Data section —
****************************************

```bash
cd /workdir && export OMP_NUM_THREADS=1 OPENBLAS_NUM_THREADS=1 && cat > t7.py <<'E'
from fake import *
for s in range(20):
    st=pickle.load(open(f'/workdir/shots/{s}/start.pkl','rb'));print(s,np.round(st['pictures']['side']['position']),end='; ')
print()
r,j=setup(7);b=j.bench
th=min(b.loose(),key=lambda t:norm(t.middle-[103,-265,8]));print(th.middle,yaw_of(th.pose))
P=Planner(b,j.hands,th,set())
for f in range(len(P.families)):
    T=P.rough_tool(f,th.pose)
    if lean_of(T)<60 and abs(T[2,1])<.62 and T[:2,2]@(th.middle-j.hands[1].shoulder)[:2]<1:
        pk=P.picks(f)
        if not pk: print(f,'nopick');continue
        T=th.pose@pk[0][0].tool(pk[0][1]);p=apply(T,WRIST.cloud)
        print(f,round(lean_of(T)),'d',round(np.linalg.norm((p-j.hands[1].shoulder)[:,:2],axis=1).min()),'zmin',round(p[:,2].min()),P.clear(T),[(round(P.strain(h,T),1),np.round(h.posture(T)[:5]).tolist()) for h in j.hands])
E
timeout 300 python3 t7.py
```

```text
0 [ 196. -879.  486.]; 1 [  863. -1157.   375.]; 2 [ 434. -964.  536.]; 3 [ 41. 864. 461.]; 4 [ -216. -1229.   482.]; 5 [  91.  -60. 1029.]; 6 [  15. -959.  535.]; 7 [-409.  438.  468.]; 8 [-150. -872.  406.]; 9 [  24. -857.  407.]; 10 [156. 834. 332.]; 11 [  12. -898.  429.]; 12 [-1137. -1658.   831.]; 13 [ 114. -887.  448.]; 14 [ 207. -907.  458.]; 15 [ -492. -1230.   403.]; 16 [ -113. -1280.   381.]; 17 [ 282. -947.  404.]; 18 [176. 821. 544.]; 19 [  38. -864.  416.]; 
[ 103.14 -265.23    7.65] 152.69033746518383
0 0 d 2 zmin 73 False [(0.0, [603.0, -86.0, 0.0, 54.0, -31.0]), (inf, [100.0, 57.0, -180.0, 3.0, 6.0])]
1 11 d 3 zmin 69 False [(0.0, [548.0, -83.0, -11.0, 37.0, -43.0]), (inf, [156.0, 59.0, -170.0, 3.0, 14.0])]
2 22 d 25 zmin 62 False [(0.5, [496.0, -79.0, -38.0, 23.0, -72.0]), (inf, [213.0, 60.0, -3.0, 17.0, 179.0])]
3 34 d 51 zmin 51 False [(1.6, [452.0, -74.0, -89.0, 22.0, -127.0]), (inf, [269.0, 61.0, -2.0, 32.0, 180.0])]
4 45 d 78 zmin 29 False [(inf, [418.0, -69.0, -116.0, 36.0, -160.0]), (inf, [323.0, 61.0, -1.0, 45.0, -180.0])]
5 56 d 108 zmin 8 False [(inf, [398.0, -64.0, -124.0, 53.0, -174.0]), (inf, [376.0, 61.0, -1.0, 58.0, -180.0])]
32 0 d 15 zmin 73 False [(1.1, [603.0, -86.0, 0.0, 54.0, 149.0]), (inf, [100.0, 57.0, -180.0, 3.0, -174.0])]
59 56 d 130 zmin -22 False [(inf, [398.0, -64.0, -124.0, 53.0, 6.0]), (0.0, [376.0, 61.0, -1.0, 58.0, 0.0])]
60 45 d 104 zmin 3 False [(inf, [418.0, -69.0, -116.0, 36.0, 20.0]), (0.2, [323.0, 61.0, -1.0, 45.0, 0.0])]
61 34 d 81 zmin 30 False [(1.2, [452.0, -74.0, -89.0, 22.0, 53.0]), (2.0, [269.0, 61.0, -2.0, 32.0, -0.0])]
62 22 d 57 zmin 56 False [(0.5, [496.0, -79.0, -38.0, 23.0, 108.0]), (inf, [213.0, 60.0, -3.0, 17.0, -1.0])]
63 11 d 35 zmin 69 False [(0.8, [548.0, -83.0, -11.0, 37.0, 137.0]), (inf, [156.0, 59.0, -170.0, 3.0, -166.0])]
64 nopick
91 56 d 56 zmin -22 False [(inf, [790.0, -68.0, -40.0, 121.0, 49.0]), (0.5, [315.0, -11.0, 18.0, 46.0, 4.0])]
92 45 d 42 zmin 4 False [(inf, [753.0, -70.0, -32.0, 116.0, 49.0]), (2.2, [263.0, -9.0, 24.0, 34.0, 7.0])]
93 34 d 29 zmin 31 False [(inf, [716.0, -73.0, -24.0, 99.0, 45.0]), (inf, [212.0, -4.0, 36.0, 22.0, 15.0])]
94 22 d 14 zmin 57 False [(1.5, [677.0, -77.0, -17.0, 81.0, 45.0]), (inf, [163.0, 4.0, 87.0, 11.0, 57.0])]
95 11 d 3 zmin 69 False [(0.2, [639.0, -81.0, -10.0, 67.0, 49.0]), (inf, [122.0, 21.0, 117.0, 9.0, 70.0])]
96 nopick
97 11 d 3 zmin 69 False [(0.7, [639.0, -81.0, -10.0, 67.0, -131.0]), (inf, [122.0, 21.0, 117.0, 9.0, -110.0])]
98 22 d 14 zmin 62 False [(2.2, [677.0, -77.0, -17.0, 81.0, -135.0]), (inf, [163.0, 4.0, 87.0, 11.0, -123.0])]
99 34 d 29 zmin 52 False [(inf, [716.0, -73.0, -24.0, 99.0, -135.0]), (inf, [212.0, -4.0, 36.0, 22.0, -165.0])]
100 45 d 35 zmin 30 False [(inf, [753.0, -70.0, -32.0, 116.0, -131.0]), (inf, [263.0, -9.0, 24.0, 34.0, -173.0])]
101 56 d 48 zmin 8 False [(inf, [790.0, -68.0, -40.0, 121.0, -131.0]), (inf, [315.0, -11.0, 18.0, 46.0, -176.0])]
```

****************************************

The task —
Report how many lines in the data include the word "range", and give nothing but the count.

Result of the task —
2